Bendov emphasizes that AI can reclaim the 77% of sales representatives’ time currently devoted to non-customer-facing tasks such as administrative duties and internal coordination. By automating these activities, AI aims to make salespeople fully productive rather than replace positions.
The consolidation of specialized sales roles into more integrated functions is already underway, with AI enabling individual sellers to manage lead qualification, appointment setting, deal closing, and onboarding more efficiently. At Gong, for example, sales representatives now generate 80% of their own appointments thanks to AI-driven prospecting.
Geographical Adoption Gaps Highlighted
The report notes a significant adoption gap between the United States and Europe. While 87% of U.S. companies have integrated AI into their revenue operations, with 9% planning adoption within a year, only 70% of U.K. companies currently use AI, and 22% plan near-term implementation. This reflects an 18-month lag in European AI adoption, consistent with historical trends in enterprise technology diffusion.
Gong’s Competitive Edge in a Crowded Market
As Gong surpasses $300 million in annual recurring revenue, it faces competition from enterprise software giants like Salesforce and Microsoft, which are embedding AI into their platforms. However, Bendov highlights Gong’s decade-long AI development as a significant competitive advantage.
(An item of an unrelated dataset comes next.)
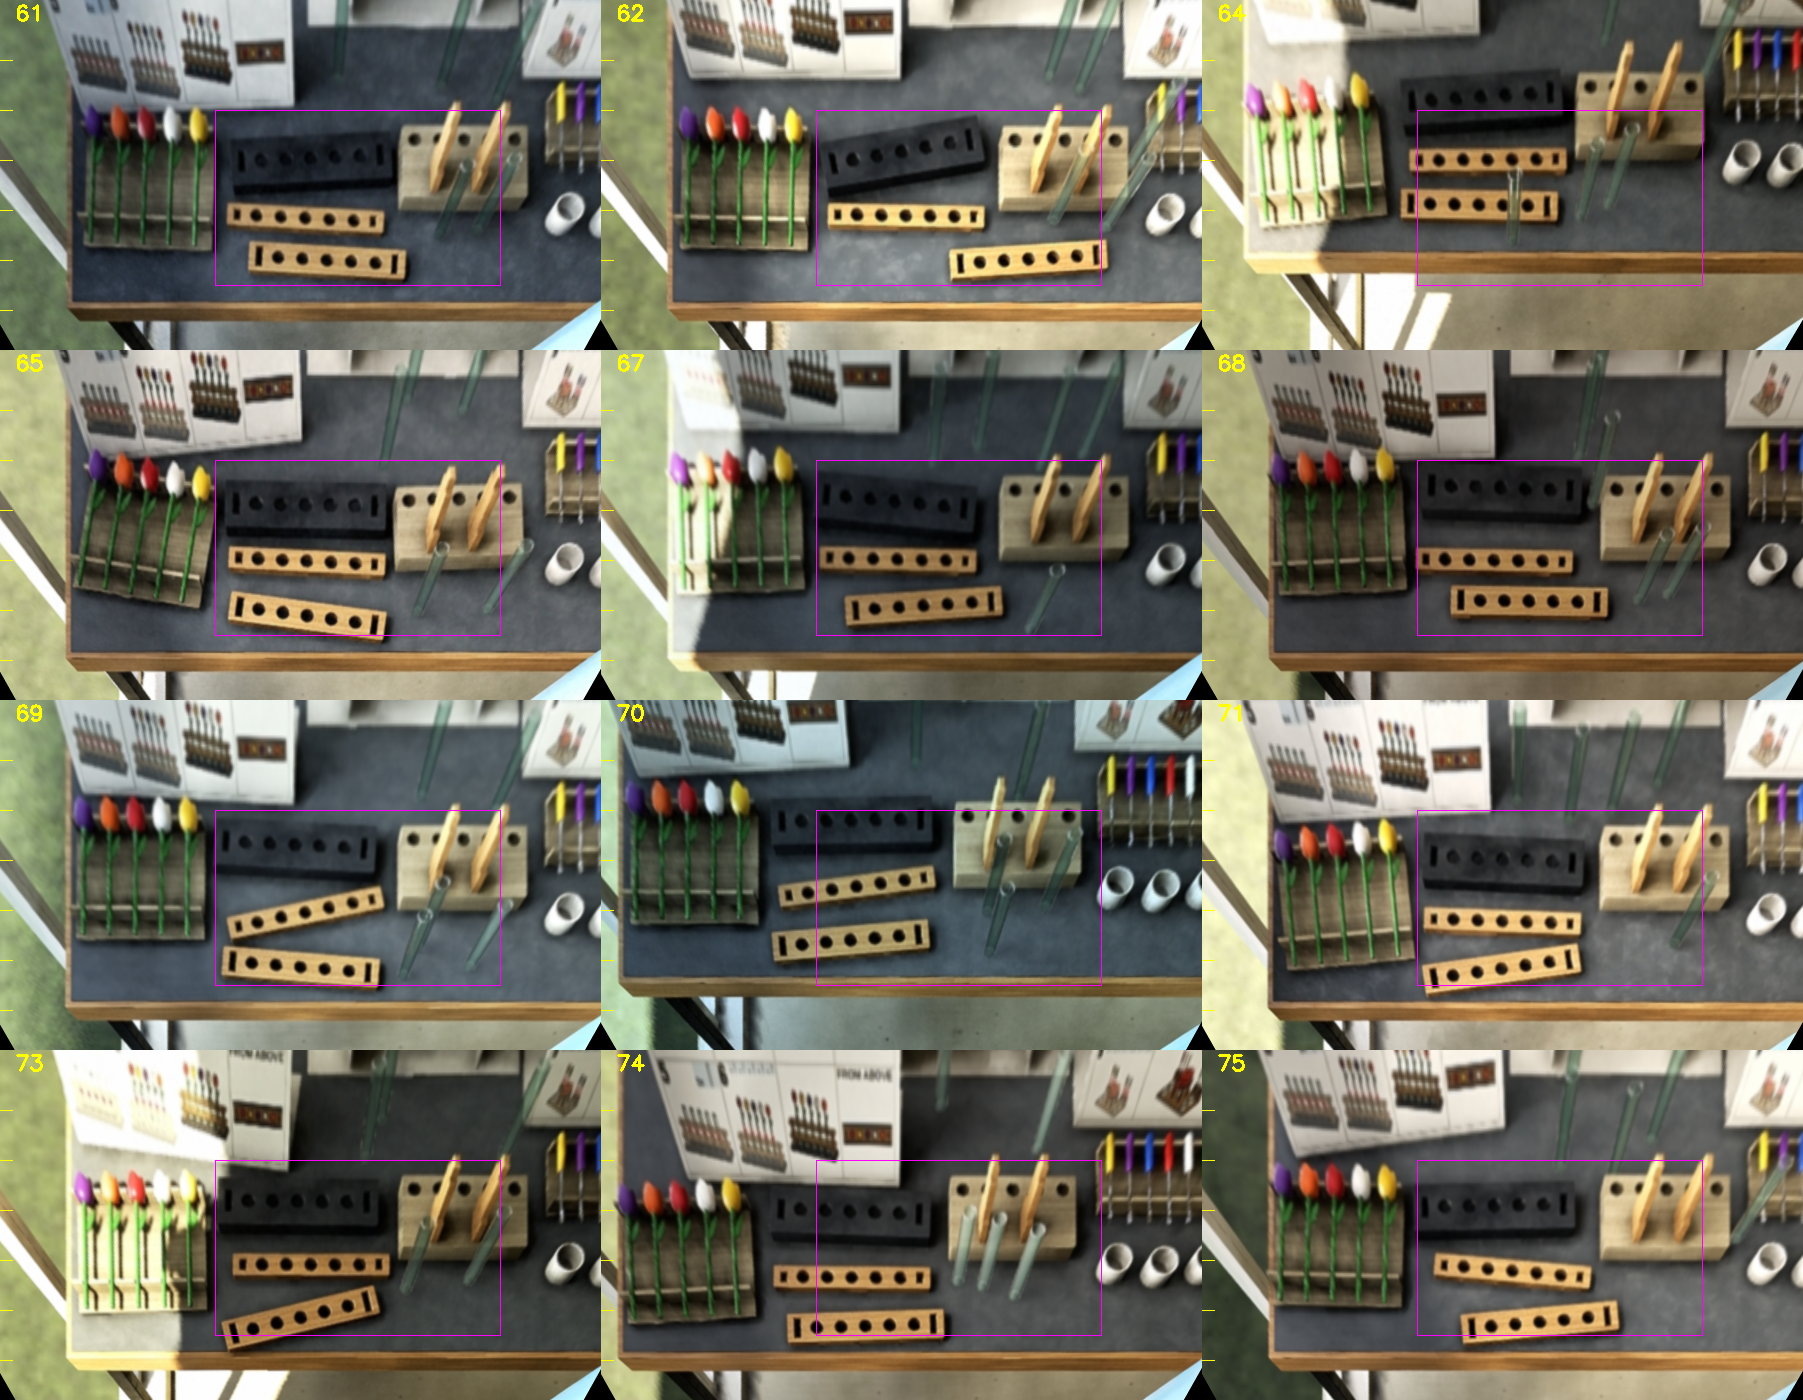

Gong’s AI architecture includes a “revenue graph” aggregating customer data across multiple channels, an intelligence layer combining large and proprietary small language models, and workflow applications tailored for sales. This complex system, requiring years of development, creates a substantial barrier for new entrants.
Rather than competitors, Bendov views Salesforce and Microsoft as partners, especially with increasing interoperability through initiatives like the Model Context Protocol (MCP), enabling customers to mix AI agents from multiple vendors.
Expanding the Sales Profession Through AI
The broader implications of the study suggest AI could expand rather than contract the sales profession. Using the analogy of digital photography, Bendov notes that while camera makers suffered, the overall volume of photos taken soared due to smartphone accessibility. Similarly, AI could simplify selling, potentially multiplying job opportunities and enabling participation from diverse abilities and locations.
Reflecting on Gong’s origins, Bendov recalls the initial skepticism toward AI in sales when the company was founded in 2015. Today, AI has become indispensable, with seven out of ten revenue leaders trusting it to help run their businesses.